Jeongok Prehistory Museum | |
Location: | Yeoncheon, South Korea |
Coordinates: | 38.0116°N 127.0638°W |
Type: | Natural history museum |
The Jeongok Prehistory Museum is a museum in Yeoncheon, South Korea. The museum exhibits are based on the natural history of the Chugaryeong rift valley.[1]
The museum was established to conserve archaeological artifacts such as the Acheulean axe, which was found in an excavation in the Hantangang River in Yeoncheon County.[2] The construction of the museum cost 48.2 million won, financed by the Gyeonggi Cultural Foundation. In 2011 it was considered the largest prehistoric museum on the Korean peninsula.[3] The museum was designed by X-tu's French architects, Anouk Legendre and Nicolas Desmazieres. In 2012, the museum won the award of excellence at the Korean Architecture Awards.[4] Since 2016, the museum has been part of the Google Arts & Culture platform.[5] In 2019, the museum won a bronze International Design Excellence Awards medal: the prehistory museum is the first Korean museum to receive this award.[6]

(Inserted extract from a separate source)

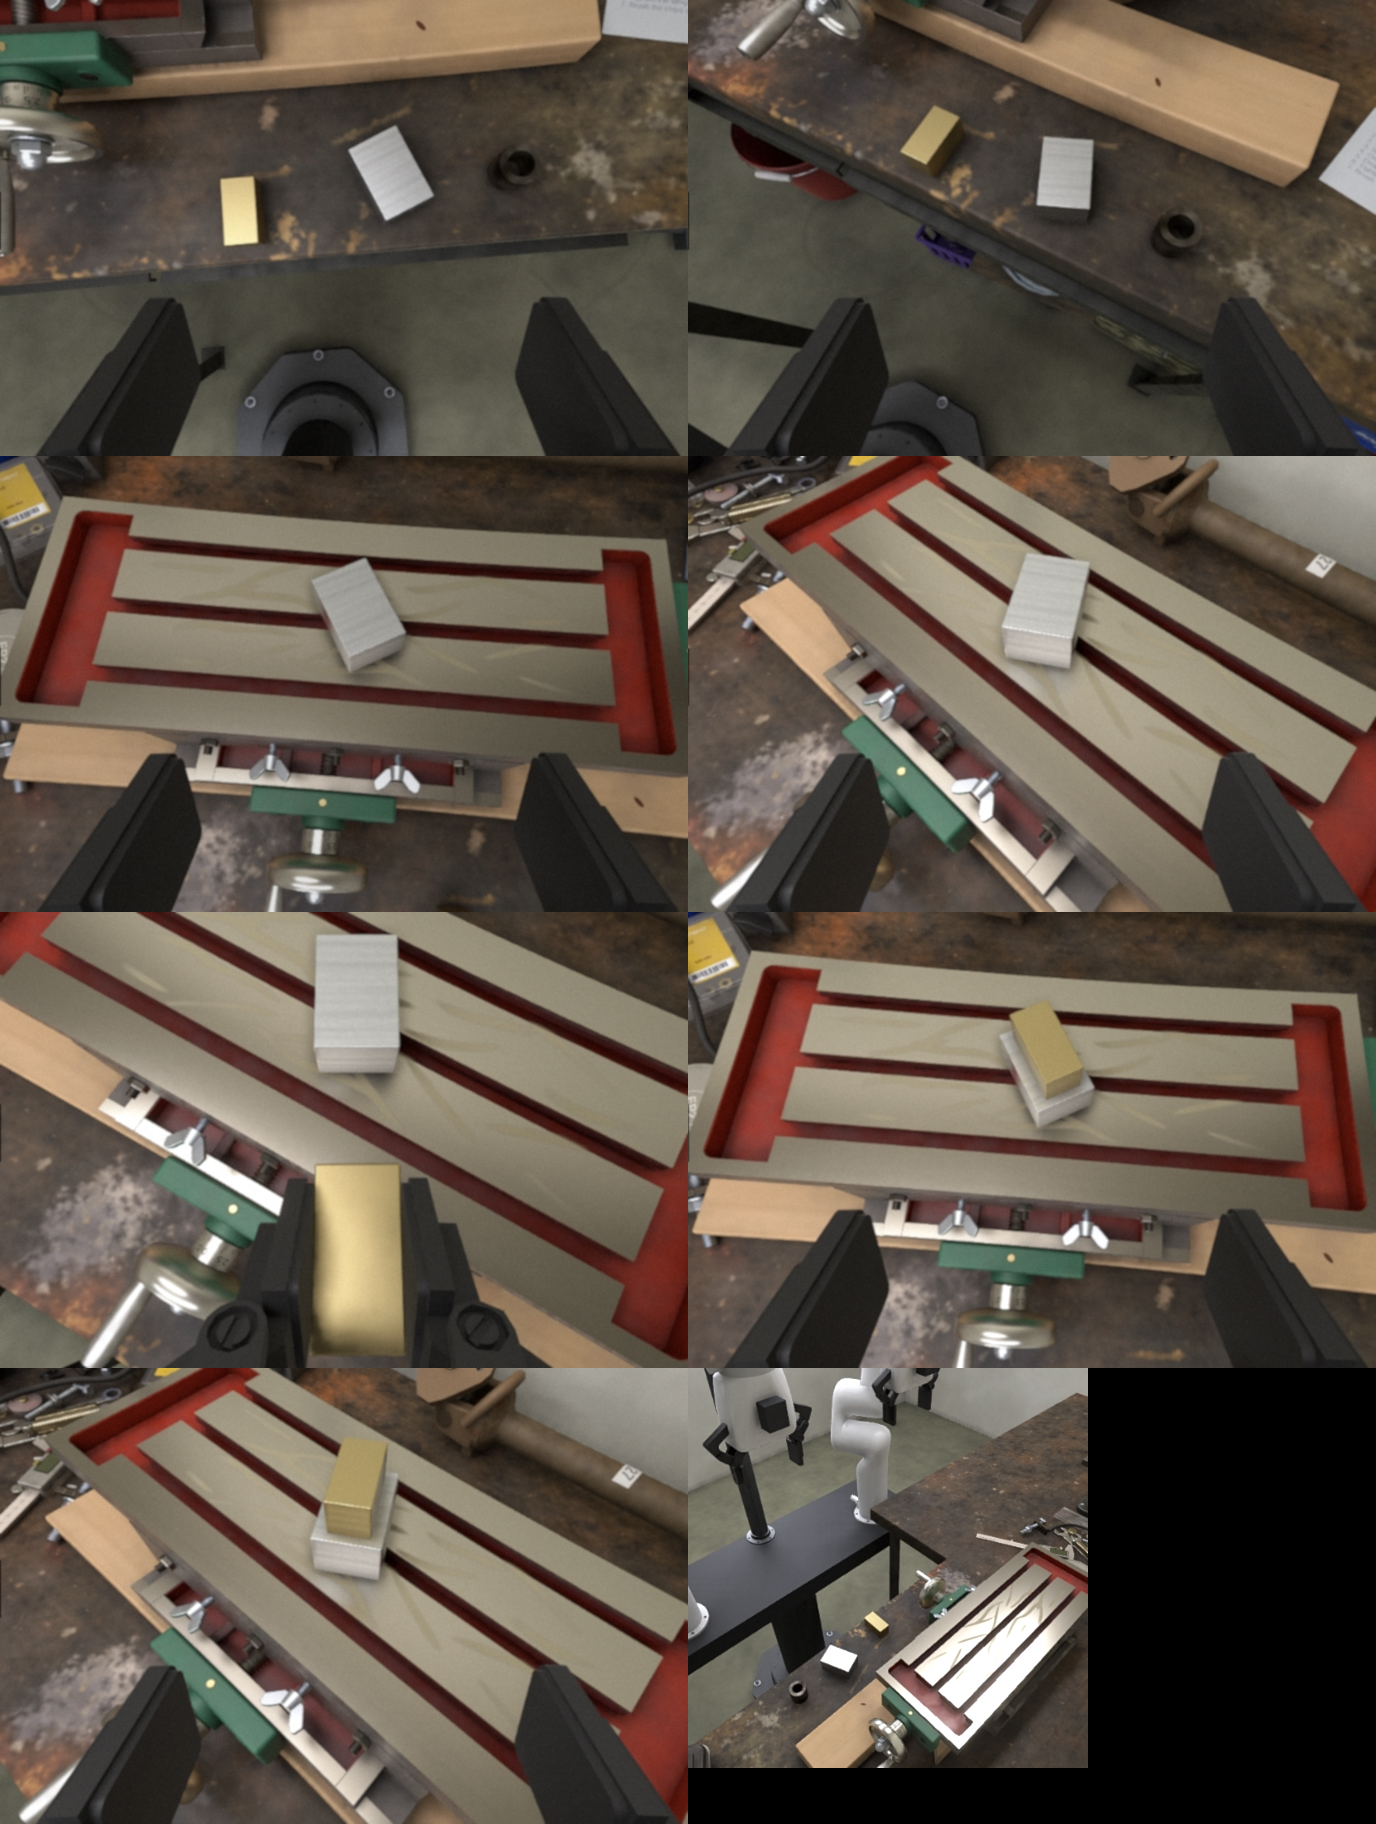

The museum contains one of the earliest axes in East Asia, as well as several relics dating back to the Stone Age. In addition, the museum contains fossils of Sahelanthropus and Homo sapiens that lived in Pyongyang. The museum has exhibits on human evolution as well as exhibits on stone tools. The museum also has exhibits on mammoths[7] The museum contains cave paintings and primitive huts about early human life in Korea.[8] The museum contains a 5,000-year-old mummy, as well as fossils of Ice Age animals such as cave bears, primitive horses, saber-toothed tigers and mammoths.[9] The museum contains models of humans as well as excavated Jeongok-ri artifacts.[10] In April 2021, the museum presented an exhibition about the Paleolithic period in which 120 objects including prehistoric clothing, burial relics, artwork and stone tools were exhibited.[11] In October 2021, the museum received a painting of a dragon called "Taehwang Yongseongyeongdo" by Buddhist artist Monk Taehwang.[12]